There has been a whole host of weird and wonderful cases in theatre recently, and my bosses are very good at letting me do the operating on some of these under their supervision. A couple of memorable cases include the lady with a tongue tumour the size of her tongue, attached by a small pedicle – when she initially stuck her ‘tongue’ out (just the tumour) it looked like a slightly lumpy but normal sized tongue, but then if she protruded it further you could really see the size of the problem. How she had let it grow so big I have no idea – speaking was difficult and although she did say she could eat she could only manage ‘pangono pangono’ (a little). We’ve also had a selection of foreign bodies to retrieve – a cockroach from an ear, a seed from a nose, a piece of broken wire from under the skin of an arm (present for 5 years but ‘migrating’ and causing the patient worry). Gemma also taught me to perform a bilateral orchidectomy on a lovely old man with metastatic prostate cancer – the medical equivalent that is offered in the UK is not available here and the surgical method does just as good a job. He was incredibly grateful, not quite what you’d expect given the nature of the operation, and wished ‘every blessing be upon you’ after we’d finished.

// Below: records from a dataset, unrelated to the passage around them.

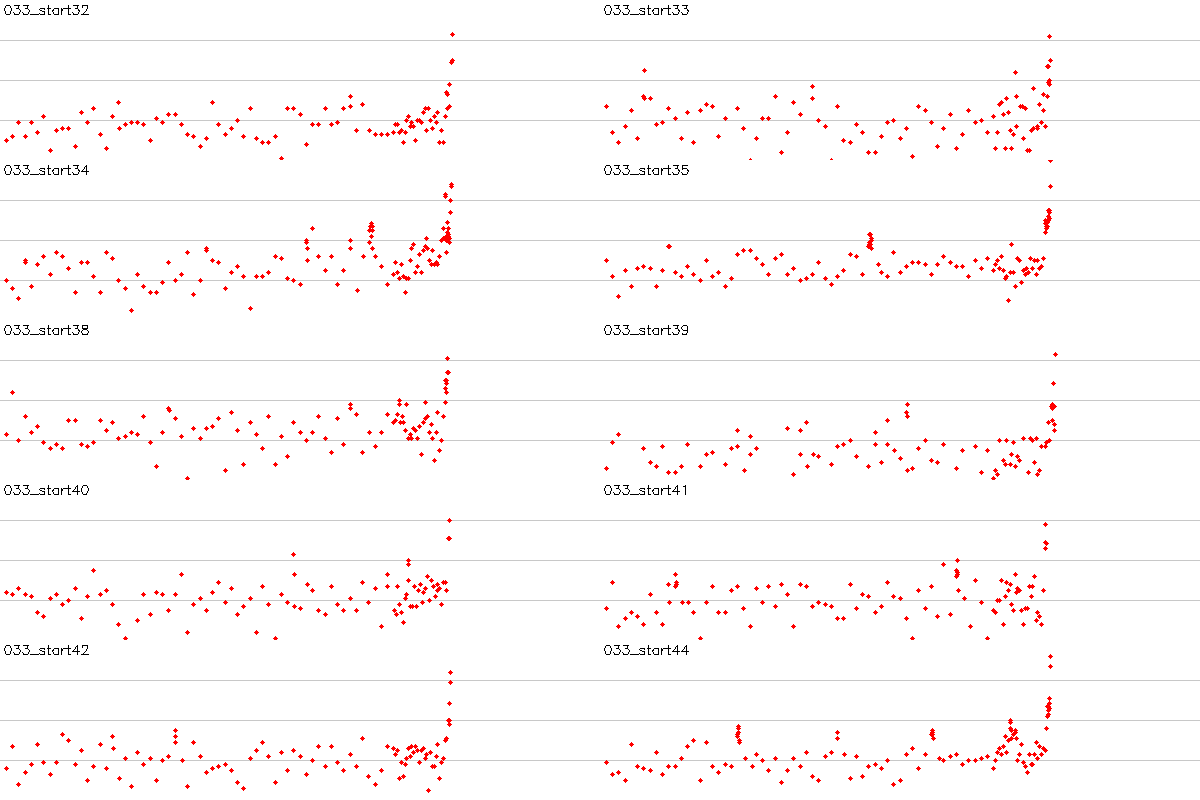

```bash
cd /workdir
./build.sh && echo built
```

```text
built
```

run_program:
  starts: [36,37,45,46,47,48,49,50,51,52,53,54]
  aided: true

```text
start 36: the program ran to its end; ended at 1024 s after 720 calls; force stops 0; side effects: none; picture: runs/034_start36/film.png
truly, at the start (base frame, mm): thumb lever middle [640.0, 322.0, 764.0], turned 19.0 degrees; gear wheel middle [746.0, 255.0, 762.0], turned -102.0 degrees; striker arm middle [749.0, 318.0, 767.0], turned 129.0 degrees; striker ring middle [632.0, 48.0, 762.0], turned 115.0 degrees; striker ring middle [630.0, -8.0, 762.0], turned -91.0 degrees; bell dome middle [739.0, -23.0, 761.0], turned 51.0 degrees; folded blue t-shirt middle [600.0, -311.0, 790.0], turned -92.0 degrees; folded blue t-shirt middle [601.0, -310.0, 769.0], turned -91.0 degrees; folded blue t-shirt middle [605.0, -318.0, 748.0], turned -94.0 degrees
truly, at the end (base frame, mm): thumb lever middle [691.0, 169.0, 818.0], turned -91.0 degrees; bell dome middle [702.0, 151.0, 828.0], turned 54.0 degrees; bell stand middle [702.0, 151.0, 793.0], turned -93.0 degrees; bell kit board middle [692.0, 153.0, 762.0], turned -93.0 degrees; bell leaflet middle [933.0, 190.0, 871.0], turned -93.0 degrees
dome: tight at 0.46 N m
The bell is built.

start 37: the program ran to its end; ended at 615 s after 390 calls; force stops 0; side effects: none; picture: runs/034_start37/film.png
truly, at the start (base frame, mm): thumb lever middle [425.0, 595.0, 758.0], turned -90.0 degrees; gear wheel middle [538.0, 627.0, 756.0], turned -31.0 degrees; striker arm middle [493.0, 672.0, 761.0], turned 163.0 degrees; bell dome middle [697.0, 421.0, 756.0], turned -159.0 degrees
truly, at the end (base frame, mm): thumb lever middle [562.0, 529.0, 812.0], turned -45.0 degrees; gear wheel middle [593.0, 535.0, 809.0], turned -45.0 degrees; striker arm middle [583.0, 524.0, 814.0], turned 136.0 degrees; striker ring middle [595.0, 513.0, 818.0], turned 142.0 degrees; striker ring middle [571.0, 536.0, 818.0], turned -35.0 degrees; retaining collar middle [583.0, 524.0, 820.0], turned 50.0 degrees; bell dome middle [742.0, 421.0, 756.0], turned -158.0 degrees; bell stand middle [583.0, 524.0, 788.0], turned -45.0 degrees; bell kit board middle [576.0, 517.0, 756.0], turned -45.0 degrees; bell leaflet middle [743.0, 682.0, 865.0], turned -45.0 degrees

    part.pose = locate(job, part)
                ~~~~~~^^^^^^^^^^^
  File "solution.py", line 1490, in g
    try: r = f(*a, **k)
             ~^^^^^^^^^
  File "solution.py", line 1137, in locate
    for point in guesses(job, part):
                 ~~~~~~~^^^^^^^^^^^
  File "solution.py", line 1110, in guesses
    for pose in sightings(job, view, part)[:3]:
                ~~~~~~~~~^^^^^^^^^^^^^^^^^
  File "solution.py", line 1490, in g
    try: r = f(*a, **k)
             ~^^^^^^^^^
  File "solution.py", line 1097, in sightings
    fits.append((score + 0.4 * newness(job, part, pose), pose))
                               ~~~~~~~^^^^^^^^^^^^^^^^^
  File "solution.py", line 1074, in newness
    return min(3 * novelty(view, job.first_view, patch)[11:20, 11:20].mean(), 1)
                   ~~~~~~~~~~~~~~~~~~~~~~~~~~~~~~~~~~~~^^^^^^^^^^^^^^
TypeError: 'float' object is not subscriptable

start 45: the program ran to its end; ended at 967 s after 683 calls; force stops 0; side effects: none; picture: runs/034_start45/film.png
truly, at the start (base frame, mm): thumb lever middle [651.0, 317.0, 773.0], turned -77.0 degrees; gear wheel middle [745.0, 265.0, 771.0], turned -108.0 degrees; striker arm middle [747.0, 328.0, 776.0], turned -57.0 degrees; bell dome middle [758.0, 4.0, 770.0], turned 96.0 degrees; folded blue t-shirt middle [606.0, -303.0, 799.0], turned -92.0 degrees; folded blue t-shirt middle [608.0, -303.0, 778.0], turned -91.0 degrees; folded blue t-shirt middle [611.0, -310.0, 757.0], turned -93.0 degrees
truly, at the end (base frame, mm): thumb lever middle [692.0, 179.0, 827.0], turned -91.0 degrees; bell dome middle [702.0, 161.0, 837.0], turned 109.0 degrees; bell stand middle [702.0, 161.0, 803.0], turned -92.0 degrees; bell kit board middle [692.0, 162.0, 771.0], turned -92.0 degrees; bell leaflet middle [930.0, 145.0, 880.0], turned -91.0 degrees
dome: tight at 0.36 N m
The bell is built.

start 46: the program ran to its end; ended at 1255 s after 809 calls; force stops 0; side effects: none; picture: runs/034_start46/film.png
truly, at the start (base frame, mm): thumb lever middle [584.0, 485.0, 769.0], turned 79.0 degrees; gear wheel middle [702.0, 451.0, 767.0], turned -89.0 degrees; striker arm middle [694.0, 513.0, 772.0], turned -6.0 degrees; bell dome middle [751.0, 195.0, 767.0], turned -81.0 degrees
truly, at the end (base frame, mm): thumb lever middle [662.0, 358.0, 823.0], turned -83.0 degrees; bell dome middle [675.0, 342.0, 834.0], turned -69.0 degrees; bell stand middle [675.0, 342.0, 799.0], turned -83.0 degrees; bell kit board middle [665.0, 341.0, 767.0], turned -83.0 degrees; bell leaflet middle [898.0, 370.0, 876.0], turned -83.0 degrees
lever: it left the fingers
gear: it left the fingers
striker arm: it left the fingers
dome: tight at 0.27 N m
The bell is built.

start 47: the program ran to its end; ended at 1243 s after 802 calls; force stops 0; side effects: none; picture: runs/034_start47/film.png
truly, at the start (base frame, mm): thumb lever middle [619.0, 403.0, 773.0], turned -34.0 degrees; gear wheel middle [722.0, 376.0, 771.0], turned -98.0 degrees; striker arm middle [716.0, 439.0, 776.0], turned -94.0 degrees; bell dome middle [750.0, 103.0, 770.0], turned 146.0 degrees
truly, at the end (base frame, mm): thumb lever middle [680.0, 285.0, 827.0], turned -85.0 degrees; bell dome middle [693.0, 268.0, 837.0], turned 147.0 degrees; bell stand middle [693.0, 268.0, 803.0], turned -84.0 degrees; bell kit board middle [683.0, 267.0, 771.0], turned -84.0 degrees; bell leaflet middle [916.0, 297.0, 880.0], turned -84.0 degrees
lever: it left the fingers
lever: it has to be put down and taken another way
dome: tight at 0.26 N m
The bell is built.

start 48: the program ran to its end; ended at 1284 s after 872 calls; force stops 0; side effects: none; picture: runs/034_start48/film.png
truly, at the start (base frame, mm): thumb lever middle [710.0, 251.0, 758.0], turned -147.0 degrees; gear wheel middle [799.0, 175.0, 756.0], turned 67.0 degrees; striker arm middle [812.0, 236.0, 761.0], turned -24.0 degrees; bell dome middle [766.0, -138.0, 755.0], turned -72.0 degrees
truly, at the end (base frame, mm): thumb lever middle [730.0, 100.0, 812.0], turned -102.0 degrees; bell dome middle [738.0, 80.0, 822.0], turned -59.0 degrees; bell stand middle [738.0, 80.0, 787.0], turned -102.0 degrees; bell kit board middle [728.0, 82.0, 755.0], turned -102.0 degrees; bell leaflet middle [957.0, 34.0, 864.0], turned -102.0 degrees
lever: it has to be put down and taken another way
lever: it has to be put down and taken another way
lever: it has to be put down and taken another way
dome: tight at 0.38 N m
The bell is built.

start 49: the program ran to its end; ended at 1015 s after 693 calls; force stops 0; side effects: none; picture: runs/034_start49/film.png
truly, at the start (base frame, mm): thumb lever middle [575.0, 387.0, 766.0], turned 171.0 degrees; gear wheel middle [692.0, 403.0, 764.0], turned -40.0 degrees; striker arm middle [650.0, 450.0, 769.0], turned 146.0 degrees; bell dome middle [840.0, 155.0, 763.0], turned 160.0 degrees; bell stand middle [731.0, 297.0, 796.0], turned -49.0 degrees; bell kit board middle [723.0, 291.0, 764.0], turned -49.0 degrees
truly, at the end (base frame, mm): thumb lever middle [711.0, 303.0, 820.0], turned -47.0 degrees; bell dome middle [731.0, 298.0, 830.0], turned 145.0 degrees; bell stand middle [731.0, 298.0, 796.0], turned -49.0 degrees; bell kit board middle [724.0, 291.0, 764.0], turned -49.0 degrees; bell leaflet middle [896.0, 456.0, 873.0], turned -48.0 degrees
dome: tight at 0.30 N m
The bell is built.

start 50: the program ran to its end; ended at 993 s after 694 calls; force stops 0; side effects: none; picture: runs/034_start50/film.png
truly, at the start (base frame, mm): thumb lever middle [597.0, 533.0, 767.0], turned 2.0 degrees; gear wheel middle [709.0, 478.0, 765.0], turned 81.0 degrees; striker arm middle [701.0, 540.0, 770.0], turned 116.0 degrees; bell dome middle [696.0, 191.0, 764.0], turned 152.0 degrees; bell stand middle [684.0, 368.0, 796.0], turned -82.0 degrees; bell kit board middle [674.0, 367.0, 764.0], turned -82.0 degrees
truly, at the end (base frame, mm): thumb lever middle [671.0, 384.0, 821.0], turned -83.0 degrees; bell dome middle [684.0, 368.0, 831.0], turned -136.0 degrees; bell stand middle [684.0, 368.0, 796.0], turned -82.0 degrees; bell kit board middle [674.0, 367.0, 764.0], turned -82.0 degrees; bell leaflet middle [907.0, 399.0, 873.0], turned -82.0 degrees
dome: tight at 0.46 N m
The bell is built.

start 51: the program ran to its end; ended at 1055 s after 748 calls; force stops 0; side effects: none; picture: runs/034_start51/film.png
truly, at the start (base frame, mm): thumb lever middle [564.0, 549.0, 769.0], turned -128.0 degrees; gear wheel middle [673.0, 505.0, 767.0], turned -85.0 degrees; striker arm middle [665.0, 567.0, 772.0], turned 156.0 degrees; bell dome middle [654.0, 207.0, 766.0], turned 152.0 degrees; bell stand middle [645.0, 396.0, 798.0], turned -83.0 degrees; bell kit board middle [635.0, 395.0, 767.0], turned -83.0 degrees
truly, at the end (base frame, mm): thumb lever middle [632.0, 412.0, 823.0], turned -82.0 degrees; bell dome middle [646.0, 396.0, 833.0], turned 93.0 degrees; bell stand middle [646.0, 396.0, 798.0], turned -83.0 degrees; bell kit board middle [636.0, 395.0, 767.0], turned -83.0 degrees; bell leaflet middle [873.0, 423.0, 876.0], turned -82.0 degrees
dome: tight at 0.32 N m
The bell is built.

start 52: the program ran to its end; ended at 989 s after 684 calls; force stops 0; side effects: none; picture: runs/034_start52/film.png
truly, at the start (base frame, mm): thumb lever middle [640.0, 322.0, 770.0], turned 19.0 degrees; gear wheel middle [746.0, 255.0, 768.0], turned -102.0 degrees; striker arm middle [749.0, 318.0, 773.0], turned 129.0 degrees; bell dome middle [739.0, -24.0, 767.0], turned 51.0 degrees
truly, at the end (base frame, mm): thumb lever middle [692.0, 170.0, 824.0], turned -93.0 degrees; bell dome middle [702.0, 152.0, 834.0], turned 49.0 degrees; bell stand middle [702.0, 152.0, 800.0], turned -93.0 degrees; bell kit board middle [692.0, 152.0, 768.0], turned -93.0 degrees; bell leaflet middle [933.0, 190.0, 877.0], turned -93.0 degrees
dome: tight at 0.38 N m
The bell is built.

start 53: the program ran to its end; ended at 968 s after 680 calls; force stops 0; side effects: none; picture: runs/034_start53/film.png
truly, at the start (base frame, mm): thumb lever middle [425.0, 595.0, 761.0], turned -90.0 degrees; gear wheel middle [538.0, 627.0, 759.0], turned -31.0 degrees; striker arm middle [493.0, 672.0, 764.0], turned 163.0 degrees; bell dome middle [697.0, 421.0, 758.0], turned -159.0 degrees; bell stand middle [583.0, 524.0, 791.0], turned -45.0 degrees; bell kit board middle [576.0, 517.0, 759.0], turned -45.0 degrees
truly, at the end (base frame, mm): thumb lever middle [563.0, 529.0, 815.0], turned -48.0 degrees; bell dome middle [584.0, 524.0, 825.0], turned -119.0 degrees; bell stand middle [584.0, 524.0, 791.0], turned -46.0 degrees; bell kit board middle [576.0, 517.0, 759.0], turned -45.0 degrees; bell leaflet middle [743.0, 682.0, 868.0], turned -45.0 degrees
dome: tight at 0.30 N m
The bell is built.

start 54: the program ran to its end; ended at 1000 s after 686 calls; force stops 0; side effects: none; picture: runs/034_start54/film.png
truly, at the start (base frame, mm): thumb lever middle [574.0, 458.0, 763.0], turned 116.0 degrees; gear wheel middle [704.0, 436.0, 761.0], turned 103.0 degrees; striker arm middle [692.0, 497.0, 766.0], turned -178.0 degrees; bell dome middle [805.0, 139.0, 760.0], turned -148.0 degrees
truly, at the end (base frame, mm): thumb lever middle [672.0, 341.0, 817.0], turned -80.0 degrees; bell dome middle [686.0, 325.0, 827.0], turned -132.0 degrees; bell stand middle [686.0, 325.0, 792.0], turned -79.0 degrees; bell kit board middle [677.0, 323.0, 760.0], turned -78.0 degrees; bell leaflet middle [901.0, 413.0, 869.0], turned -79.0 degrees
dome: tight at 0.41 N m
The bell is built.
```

This lady couldn't stop smiling after this awful tumour was removed
I have inherited a bike from one of the doctors who left around a month ago and have discovered a new freedom as a result. Much as I enjoy the bike taxis into town, being able to get there under my own steam is even better. A few weekends ago a couple of us cycled out to a friend’s orange farm around the other side of the Katete hills – a beautiful ride, and only one minor over-the-handlebar incident that miraculously didn’t necessitate any first aid or hospital visits. If I was one of my patients I would have referred to myself as ‘at least’, the meaning of which is hard to explain but I think it is similar to ‘not bad’ or ‘ok’. I have also taken a leaf out of Prof’s book and now cycle into the hospital if I’m called overnight. Admittedly it is only a 5 minute walk but there’s something very satisfying about cycling along the empty hospital corridors and it means the escape back to bed is quicker once the problem has been sorted out. Also, cycling while wearing a white coat makes you feel a bit like superman as it flies out behind. Of course the illusion is shattered when you arrive on the ward and spend the next 15 minutes trying to solve a problem by creating something out of an empty vial of ketamine, the tubing from a catheter bag and some ‘strapping’ (incredibly sticky tape used for just about everything).
Herbert's orange farm
I have now migrated to a sun lounger overlooking the beautiful Luangwa river. On Monday I will become Dr Charrot (or Challot, or occasionally ‘Carrot’) once again (having an R and an L next to each other in the same word is a bit of a challenge when the letters are interchangeable), but for the next couple of days I will continue to eat my bodyweight in homemade eggybread and enjoy watching some of the most gracious and beautiful animals that roam in the national park. It's not all hard work!